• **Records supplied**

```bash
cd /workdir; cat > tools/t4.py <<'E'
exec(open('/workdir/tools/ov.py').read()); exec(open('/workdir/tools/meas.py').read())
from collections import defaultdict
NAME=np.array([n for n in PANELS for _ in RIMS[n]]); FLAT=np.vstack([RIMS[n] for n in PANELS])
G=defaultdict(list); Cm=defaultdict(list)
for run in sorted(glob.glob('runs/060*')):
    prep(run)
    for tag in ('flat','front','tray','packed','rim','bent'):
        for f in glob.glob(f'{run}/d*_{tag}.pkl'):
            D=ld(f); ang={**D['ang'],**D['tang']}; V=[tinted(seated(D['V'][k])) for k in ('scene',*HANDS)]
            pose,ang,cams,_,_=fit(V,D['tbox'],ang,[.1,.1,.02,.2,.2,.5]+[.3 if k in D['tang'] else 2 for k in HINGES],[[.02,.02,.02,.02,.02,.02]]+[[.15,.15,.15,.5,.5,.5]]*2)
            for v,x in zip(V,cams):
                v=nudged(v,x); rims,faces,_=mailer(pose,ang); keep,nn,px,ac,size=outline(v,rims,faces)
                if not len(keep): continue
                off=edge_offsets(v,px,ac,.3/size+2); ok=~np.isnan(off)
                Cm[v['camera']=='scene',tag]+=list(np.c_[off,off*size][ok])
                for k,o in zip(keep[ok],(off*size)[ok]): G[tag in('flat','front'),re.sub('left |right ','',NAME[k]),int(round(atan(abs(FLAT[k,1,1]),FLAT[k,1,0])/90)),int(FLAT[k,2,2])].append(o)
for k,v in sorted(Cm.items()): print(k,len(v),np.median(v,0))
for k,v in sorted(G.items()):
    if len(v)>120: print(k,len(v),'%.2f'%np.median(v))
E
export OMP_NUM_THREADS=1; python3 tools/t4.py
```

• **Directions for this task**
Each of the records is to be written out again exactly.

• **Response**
```bash
cd /workdir; cat > tools/t4.py <<'E'
exec(open('/workdir/tools/ov.py').read()); exec(open('/workdir/tools/meas.py').read())
from collections import defaultdict
NAME=np.array([n for n in PANELS for _ in RIMS[n]]); FLAT=np.vstack([RIMS[n] for n in PANELS])
G=defaultdict(list); Cm=defaultdict(list)
for run in sorted(glob.glob('runs/060*')):
    prep(run)
    for tag in ('flat','front','tray','packed','rim','bent'):
        for f in glob.glob(f'{run}/d*_{tag}.pkl'):
            D=ld(f); ang={**D['ang'],**D['tang']}; V=[tinted(seated(D['V'][k])) for k in ('scene',*HANDS)]
            pose,ang,cams,_,_=fit(V,D['tbox'],ang,[.1,.1,.02,.2,.2,.5]+[.3 if k in D['tang'] else 2 for k in HINGES],[[.02,.02,.02,.02,.02,.02]]+[[.15,.15,.15,.5,.5,.5]]*2)
            for v,x in zip(V,cams):
                v=nudged(v,x); rims,faces,_=mailer(pose,ang); keep,nn,px,ac,size=outline(v,rims,faces)
                if not len(keep): continue
                off=edge_offsets(v,px,ac,.3/size+2); ok=~np.isnan(off)
                Cm[v['camera']=='scene',tag]+=list(np.c_[off,off*size][ok])
                for k,o in zip(keep[ok],(off*size)[ok]): G[tag in('flat','front'),re.sub('left |right ','',NAME[k]),int(round(atan(abs(FLAT[k,1,1]),FLAT[k,1,0])/90)),int(FLAT[k,2,2])].append(o)
for k,v in sorted(Cm.items()): print(k,len(v),np.median(v,0))
for k,v in sorted(G.items()):
    if len(v)>120: print(k,len(v),'%.2f'%np.median(v))
E
export OMP_NUM_THREADS=1; python3 tools/t4.py
```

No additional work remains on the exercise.